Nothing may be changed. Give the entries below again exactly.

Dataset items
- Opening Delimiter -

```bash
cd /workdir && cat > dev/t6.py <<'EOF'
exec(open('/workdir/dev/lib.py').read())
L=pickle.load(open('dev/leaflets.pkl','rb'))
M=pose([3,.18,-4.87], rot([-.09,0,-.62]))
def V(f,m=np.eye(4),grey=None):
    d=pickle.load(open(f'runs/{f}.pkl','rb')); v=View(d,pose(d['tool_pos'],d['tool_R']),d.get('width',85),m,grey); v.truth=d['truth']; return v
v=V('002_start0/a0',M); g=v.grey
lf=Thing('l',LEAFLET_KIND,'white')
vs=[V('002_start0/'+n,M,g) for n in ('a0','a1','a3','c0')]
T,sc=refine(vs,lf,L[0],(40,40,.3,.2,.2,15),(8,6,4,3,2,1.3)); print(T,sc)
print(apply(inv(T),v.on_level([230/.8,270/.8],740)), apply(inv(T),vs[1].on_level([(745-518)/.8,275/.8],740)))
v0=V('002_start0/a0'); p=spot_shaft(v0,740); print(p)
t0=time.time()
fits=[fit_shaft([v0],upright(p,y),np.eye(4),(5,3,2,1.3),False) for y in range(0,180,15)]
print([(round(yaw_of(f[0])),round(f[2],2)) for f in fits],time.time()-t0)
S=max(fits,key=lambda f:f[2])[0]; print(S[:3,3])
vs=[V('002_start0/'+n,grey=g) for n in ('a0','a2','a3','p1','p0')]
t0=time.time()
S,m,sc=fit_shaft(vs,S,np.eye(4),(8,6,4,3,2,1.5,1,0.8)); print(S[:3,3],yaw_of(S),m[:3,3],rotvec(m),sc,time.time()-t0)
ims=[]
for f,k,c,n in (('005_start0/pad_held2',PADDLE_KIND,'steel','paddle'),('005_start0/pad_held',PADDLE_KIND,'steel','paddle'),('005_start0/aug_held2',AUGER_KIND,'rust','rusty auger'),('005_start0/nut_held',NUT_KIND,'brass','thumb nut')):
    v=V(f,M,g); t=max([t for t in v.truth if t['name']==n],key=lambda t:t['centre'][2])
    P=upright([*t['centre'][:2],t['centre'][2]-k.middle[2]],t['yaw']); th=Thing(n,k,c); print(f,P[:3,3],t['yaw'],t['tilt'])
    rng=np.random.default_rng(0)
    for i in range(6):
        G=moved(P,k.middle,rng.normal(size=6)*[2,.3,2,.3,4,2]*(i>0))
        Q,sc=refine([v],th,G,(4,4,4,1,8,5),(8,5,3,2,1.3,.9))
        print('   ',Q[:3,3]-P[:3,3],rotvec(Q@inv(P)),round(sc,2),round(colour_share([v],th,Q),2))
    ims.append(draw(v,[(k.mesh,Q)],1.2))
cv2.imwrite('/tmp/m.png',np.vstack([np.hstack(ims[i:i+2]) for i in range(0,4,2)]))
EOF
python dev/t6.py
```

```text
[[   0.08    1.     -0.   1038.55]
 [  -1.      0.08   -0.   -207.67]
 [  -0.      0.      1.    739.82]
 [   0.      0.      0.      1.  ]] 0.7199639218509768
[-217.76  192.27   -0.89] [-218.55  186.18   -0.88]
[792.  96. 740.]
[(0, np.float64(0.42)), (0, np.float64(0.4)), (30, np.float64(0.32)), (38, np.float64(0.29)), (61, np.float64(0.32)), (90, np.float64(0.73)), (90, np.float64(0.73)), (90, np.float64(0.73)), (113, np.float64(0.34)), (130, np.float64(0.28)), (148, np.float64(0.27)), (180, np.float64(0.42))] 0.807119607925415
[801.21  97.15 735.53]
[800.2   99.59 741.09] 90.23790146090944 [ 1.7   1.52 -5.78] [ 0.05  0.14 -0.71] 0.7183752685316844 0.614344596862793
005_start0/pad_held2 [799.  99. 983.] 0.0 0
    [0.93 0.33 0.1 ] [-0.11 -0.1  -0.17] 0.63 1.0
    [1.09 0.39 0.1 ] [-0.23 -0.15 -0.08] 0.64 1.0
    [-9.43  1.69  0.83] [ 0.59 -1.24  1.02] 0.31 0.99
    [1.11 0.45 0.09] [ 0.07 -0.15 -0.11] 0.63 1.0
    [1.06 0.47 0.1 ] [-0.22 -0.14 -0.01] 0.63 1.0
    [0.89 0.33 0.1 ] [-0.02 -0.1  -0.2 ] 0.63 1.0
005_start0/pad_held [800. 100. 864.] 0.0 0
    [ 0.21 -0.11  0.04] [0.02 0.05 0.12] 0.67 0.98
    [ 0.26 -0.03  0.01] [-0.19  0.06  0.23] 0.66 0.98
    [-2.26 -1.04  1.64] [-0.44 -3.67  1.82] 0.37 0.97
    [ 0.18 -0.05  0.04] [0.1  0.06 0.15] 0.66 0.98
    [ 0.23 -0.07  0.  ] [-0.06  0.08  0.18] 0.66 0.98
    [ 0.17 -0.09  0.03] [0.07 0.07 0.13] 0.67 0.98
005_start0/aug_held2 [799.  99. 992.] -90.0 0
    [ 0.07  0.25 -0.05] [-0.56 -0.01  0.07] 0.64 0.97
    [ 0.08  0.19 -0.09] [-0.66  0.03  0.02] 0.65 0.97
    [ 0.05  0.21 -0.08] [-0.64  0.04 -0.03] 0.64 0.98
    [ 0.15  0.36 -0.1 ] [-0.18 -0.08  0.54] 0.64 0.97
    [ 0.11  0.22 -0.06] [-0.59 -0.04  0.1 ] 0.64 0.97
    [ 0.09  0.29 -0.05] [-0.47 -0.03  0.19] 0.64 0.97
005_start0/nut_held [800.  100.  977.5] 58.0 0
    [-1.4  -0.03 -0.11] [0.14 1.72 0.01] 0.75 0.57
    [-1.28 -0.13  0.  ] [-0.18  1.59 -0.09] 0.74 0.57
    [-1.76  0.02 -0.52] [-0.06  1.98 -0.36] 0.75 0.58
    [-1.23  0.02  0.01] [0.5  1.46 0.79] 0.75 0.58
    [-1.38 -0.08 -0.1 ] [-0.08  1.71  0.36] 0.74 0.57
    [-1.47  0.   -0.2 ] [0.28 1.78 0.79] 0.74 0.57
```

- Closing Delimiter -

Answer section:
```bash
cd /workdir && cat > dev/t6.py <<'EOF'
exec(open('/workdir/dev/lib.py').read())
L=pickle.load(open('dev/leaflets.pkl','rb'))
M=pose([3,.18,-4.87], rot([-.09,0,-.62]))
def V(f,m=np.eye(4),grey=None):
    d=pickle.load(open(f'runs/{f}.pkl','rb')); v=View(d,pose(d['tool_pos'],d['tool_R']),d.get('width',85),m,grey); v.truth=d['truth']; return v
v=V('002_start0/a0',M); g=v.grey
lf=Thing('l',LEAFLET_KIND,'white')
vs=[V('002_start0/'+n,M,g) for n in ('a0','a1','a3','c0')]
T,sc=refine(vs,lf,L[0],(40,40,.3,.2,.2,15),(8,6,4,3,2,1.3)); print(T,sc)
print(apply(inv(T),v.on_level([230/.8,270/.8],740)), apply(inv(T),vs[1].on_level([(745-518)/.8,275/.8],740)))
v0=V('002_start0/a0'); p=spot_shaft(v0,740); print(p)
t0=time.time()
fits=[fit_shaft([v0],upright(p,y),np.eye(4),(5,3,2,1.3),False) for y in range(0,180,15)]
print([(round(yaw_of(f[0])),round(f[2],2)) for f in fits],time.time()-t0)
S=max(fits,key=lambda f:f[2])[0]; print(S[:3,3])
vs=[V('002_start0/'+n,grey=g) for n in ('a0','a2','a3','p1','p0')]
t0=time.time()
S,m,sc=fit_shaft(vs,S,np.eye(4),(8,6,4,3,2,1.5,1,0.8)); print(S[:3,3],yaw_of(S),m[:3,3],rotvec(m),sc,time.time()-t0)
ims=[]
for f,k,c,n in (('005_start0/pad_held2',PADDLE_KIND,'steel','paddle'),('005_start0/pad_held',PADDLE_KIND,'steel','paddle'),('005_start0/aug_held2',AUGER_KIND,'rust','rusty auger'),('005_start0/nut_held',NUT_KIND,'brass','thumb nut')):
    v=V(f,M,g); t=max([t for t in v.truth if t['name']==n],key=lambda t:t['centre'][2])
    P=upright([*t['centre'][:2],t['centre'][2]-k.middle[2]],t['yaw']); th=Thing(n,k,c); print(f,P[:3,3],t['yaw'],t['tilt'])
    rng=np.random.default_rng(0)
    for i in range(6):
        G=moved(P,k.middle,rng.normal(size=6)*[2,.3,2,.3,4,2]*(i>0))
        Q,sc=refine([v],th,G,(4,4,4,1,8,5),(8,5,3,2,1.3,.9))
        print('   ',Q[:3,3]-P[:3,3],rotvec(Q@inv(P)),round(sc,2),round(colour_share([v],th,Q),2))
    ims.append(draw(v,[(k.mesh,Q)],1.2))
cv2.imwrite('/tmp/m.png',np.vstack([np.hstack(ims[i:i+2]) for i in range(0,4,2)]))
EOF
python dev/t6.py
```

```text
[[   0.08    1.     -0.   1038.55]
 [  -1.      0.08   -0.   -207.67]
 [  -0.      0.      1.    739.82]
 [   0.      0.      0.      1.  ]] 0.7199639218509768
[-217.76  192.27   -0.89] [-218.55  186.18   -0.88]
[792.  96. 740.]
[(0, np.float64(0.42)), (0, np.float64(0.4)), (30, np.float64(0.32)), (38, np.float64(0.29)), (61, np.float64(0.32)), (90, np.float64(0.73)), (90, np.float64(0.73)), (90, np.float64(0.73)), (113, np.float64(0.34)), (130, np.float64(0.28)), (148, np.float64(0.27)), (180, np.float64(0.42))] 0.807119607925415
[801.21  97.15 735.53]
[800.2   99.59 741.09] 90.23790146090944 [ 1.7   1.52 -5.78] [ 0.05  0.14 -0.71] 0.7183752685316844 0.614344596862793
005_start0/pad_held2 [799.  99. 983.] 0.0 0
    [0.93 0.33 0.1 ] [-0.11 -0.1  -0.17] 0.63 1.0
    [1.09 0.39 0.1 ] [-0.23 -0.15 -0.08] 0.64 1.0
    [-9.43  1.69  0.83] [ 0.59 -1.24  1.02] 0.31 0.99
    [1.11 0.45 0.09] [ 0.07 -0.15 -0.11] 0.63 1.0
    [1.06 0.47 0.1 ] [-0.22 -0.14 -0.01] 0.63 1.0
    [0.89 0.33 0.1 ] [-0.02 -0.1  -0.2 ] 0.63 1.0
005_start0/pad_held [800. 100. 864.] 0.0 0
    [ 0.21 -0.11  0.04] [0.02 0.05 0.12] 0.67 0.98
    [ 0.26 -0.03  0.01] [-0.19  0.06  0.23] 0.66 0.98
    [-2.26 -1.04  1.64] [-0.44 -3.67  1.82] 0.37 0.97
    [ 0.18 -0.05  0.04] [0.1  0.06 0.15] 0.66 0.98
    [ 0.23 -0.07  0.  ] [-0.06  0.08  0.18] 0.66 0.98
    [ 0.17 -0.09  0.03] [0.07 0.07 0.13] 0.67 0.98
005_start0/aug_held2 [799.  99. 992.] -90.0 0
    [ 0.07  0.25 -0.05] [-0.56 -0.01  0.07] 0.64 0.97
    [ 0.08  0.19 -0.09] [-0.66  0.03  0.02] 0.65 0.97
    [ 0.05  0.21 -0.08] [-0.64  0.04 -0.03] 0.64 0.98
    [ 0.15  0.36 -0.1 ] [-0.18 -0.08  0.54] 0.64 0.97
    [ 0.11  0.22 -0.06] [-0.59 -0.04  0.1 ] 0.64 0.97
    [ 0.09  0.29 -0.05] [-0.47 -0.03  0.19] 0.64 0.97
005_start0/nut_held [800.  100.  977.5] 58.0 0
    [-1.4  -0.03 -0.11] [0.14 1.72 0.01] 0.75 0.57
    [-1.28 -0.13  0.  ] [-0.18  1.59 -0.09] 0.74 0.57
    [-1.76  0.02 -0.52] [-0.06  1.98 -0.36] 0.75 0.58
    [-1.23  0.02  0.01] [0.5  1.46 0.79] 0.75 0.58
    [-1.38 -0.08 -0.1 ] [-0.08  1.71  0.36] 0.74 0.57
    [-1.47  0.   -0.2 ] [0.28 1.78 0.79] 0.74 0.57
```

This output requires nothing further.